Quantcast
Channel: In-Spirited Travel Log
Viewing all articles
Browse latest Browse all 47

Why Not Live Our Whole Life as a Dance?

$
0
0

SAMSUNGJOY!  SMILES!  DANCING!  Advent (and LIFE!) practices!

This year I have been reading a number of ancillary works on Therese of Lisieux, my ‘confirmation saint’ and one of my (thank God, many!) familiar companions within the communion of saints.  As I finished one of these texts today, I came across an excerpt of a song that I wanted to share with you all, as Advent’s O Antiphons draw us daily closer to the celebration of the mystery of the Incarnation.

Joy, rooted in utter confidence in God’s mercy and love, was for Therese a way of expressing her love of God.  She invited the novices she mentored to PRACTICE SMILING.  This joy of which Therese spoke was not for her – or for her novices, or us – the absence of suffering or the presence of comfort and consolation.
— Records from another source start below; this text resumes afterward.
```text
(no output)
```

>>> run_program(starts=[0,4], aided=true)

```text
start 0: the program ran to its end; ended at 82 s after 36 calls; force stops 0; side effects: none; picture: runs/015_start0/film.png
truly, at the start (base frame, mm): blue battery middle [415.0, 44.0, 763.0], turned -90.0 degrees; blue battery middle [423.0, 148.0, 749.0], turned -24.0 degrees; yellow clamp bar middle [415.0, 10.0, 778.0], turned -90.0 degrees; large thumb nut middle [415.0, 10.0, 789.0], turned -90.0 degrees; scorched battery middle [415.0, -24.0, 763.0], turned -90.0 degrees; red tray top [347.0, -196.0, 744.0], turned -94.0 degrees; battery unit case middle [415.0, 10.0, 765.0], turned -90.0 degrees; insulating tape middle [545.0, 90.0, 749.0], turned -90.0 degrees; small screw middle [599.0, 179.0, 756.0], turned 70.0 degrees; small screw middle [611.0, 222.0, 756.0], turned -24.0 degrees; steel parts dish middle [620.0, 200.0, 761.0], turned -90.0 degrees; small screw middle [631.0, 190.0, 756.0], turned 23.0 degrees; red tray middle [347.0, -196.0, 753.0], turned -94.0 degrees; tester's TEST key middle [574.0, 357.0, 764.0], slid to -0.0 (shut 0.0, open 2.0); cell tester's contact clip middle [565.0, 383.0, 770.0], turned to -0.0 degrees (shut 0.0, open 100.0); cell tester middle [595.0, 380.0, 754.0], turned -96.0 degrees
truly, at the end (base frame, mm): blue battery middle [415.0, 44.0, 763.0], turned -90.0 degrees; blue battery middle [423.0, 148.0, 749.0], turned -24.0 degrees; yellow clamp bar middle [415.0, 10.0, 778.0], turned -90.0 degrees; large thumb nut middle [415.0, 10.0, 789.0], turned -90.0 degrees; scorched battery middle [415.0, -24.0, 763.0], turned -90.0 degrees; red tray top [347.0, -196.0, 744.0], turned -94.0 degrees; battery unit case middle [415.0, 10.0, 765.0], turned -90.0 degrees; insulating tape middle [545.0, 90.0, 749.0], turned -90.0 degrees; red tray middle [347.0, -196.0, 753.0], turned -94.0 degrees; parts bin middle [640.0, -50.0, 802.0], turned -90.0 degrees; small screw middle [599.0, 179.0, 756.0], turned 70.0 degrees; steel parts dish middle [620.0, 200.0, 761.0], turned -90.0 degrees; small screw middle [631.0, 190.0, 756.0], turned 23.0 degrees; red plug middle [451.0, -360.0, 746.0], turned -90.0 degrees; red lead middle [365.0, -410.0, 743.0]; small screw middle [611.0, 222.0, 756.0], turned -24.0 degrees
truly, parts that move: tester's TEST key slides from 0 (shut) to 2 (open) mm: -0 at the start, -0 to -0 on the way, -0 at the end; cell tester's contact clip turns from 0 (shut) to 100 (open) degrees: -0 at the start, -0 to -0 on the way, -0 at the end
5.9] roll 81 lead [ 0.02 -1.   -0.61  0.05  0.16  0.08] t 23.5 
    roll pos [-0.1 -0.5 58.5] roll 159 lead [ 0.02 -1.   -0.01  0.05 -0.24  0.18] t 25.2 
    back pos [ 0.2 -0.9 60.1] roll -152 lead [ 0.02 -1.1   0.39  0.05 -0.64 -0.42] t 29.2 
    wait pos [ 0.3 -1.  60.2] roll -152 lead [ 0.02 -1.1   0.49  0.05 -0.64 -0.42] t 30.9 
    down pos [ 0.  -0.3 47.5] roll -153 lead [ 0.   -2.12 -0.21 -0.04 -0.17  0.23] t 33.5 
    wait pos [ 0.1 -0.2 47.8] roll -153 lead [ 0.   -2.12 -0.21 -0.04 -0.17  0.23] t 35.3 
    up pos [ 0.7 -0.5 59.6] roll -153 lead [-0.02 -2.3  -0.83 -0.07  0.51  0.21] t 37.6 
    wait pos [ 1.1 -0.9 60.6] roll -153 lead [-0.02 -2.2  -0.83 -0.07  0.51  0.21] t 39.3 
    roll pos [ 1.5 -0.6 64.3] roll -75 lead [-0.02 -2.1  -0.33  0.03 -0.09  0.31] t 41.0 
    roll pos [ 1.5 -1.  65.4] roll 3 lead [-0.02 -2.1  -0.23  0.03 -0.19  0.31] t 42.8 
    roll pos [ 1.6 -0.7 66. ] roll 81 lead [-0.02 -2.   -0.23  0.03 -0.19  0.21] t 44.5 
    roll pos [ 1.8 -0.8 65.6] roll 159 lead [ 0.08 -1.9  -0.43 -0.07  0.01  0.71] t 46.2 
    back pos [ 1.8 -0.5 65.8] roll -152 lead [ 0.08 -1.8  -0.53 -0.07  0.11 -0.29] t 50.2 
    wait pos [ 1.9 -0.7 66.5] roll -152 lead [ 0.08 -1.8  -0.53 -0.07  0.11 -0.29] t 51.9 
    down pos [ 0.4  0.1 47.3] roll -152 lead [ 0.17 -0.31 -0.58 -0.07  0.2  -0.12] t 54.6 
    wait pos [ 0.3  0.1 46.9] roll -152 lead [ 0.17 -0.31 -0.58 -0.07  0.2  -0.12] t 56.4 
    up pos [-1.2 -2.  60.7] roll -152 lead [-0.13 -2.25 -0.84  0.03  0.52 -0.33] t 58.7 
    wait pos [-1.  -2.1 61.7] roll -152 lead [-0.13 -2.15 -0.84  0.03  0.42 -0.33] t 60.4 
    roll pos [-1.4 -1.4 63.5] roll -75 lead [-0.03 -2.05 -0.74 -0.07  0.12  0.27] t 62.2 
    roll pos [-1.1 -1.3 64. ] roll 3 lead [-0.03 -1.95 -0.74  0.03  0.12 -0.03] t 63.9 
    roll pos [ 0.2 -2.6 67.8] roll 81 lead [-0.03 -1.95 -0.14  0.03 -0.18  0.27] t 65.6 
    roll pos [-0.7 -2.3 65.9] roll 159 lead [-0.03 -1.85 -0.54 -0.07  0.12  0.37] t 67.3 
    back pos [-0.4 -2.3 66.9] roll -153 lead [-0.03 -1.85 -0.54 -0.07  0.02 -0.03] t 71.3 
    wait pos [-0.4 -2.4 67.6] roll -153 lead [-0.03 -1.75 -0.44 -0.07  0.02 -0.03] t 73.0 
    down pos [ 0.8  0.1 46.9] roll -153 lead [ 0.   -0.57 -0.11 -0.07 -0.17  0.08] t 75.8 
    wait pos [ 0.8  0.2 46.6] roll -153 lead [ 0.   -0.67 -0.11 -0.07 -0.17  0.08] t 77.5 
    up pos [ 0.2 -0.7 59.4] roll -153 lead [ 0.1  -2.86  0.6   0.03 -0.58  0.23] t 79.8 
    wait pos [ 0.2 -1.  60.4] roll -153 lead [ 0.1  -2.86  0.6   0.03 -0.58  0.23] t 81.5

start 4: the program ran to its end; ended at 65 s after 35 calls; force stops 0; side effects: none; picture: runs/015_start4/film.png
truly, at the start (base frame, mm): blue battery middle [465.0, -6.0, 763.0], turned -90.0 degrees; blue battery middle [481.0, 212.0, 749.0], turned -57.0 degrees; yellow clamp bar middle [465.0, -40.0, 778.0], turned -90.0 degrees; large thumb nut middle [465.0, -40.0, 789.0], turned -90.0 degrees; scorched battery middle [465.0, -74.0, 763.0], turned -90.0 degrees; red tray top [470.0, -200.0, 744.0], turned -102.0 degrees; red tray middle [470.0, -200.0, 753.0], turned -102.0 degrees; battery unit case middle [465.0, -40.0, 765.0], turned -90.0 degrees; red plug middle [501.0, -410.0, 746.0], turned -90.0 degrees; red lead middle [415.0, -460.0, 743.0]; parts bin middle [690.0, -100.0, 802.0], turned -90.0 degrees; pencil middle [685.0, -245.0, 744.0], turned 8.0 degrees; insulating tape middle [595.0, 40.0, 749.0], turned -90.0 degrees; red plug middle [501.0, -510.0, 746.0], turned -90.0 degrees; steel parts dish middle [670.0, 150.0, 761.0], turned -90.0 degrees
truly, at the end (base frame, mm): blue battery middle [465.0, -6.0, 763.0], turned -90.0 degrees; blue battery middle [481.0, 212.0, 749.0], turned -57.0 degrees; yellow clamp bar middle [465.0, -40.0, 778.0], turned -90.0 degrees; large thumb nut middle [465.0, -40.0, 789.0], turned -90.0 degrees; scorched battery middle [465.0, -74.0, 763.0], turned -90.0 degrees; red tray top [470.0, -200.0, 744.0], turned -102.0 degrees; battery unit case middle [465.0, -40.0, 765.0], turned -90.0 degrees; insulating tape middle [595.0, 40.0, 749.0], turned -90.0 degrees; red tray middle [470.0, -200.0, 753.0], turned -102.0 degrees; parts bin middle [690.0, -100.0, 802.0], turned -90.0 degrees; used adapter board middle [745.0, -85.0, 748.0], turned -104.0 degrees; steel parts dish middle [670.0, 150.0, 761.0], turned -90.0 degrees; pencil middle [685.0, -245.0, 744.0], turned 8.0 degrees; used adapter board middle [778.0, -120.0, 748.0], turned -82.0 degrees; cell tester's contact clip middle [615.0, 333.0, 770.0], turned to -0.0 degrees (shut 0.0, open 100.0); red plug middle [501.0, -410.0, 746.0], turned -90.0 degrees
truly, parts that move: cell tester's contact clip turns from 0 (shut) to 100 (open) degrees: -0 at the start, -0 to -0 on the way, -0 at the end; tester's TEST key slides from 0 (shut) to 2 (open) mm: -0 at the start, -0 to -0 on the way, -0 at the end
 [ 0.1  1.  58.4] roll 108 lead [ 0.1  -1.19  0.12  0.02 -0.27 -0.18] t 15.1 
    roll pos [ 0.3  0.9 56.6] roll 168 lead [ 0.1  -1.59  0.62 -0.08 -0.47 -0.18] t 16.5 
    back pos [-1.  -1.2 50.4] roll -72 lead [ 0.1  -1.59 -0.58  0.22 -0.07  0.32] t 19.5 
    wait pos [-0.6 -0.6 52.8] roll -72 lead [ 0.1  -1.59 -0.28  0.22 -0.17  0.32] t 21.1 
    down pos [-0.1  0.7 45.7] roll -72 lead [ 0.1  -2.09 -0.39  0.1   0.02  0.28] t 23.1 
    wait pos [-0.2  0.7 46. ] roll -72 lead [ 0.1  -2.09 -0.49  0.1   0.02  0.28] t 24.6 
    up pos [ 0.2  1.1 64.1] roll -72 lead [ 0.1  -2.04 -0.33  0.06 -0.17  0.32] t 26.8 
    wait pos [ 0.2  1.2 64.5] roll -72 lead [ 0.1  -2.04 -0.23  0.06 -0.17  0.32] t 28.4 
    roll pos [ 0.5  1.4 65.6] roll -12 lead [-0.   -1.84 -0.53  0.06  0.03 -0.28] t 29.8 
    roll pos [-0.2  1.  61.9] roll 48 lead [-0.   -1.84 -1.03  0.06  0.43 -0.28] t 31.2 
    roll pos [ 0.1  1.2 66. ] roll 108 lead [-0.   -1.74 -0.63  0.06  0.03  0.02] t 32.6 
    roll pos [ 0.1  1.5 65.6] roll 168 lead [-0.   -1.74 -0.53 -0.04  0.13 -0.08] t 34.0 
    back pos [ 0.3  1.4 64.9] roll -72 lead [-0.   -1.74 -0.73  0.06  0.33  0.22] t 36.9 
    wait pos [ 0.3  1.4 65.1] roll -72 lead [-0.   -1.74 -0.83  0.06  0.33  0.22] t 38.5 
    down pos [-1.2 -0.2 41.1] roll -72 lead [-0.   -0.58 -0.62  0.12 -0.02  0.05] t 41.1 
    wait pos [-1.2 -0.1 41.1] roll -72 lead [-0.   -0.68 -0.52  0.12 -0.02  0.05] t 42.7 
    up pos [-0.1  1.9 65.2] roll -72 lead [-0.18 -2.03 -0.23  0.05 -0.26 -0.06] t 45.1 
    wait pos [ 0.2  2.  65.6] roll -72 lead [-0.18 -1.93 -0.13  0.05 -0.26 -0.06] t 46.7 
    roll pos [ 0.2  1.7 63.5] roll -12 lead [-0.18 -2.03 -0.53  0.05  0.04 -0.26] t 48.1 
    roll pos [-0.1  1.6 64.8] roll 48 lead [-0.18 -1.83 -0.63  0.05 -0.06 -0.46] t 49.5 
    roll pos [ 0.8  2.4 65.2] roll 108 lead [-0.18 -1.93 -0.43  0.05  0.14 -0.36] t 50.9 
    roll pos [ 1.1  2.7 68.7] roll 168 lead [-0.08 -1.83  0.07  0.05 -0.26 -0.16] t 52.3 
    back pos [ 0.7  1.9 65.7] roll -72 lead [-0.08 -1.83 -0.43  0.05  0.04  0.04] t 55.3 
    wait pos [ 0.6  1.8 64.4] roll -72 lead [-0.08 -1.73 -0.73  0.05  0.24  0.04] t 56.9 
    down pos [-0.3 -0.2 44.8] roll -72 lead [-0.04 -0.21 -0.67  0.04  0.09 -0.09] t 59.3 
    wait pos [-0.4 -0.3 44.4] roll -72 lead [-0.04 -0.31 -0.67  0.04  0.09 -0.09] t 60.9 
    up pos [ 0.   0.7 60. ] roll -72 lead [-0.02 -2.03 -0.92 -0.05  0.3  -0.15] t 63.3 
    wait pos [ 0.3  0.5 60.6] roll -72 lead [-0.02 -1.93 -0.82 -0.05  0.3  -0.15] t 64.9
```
It is a way of making concrete our gratitude for God’s tenderness with us and for us, and God’s entering into everyday companionship with us.  It is a way of making concrete – literally – with our faces – our trust (or desire to trust) the Abba that the Babe of Bethlehem will tell us about and connect us with in wondrous ways.  It is a “Gloria in Excelsis Deo” sung in the very everydayness of each of our lives – from laundry and dishes to errands and bill paying, from creative work to doldrum must-dos, from loving and caring to weeping and mourning.

In a time when we hear of Laughter Yoga meetings and the great value of humor and lightheartedness for our health, it strikes me that this young Carmelite friend tutors us to live this in a very grounded way.

thereseLife brings moments of happiness and of suffering — seasons sometimes of both.  Our weaknesses and sufferings Therese sees as opportunities to both let God lift and carry us (Jesus’ arms as the elevator, as she puts it), and as ways to give our lacks of courage or downright failures or very difficult pains to God who can meet and transform and use these.  Her confidence in God’s love – felt or not – is a reciprocity to this extravagant love she has received.  And she insists that that confidence should appear in our manner of speaking, walking, talking – and appear on our faces!  Smiling and communicating a positive presence are possible for us to choose — and they make a difference in others’ days as well as enhancing our own.  Truth is more that whatever this moment’s emotion, pain, joy, work, delight, grief bring.  Truth is that we are “rooted and grounded in love” (Ephesians).  Will we choose to inform our way of being with this truth, and so communicate Good News?  Evangelize, if you will.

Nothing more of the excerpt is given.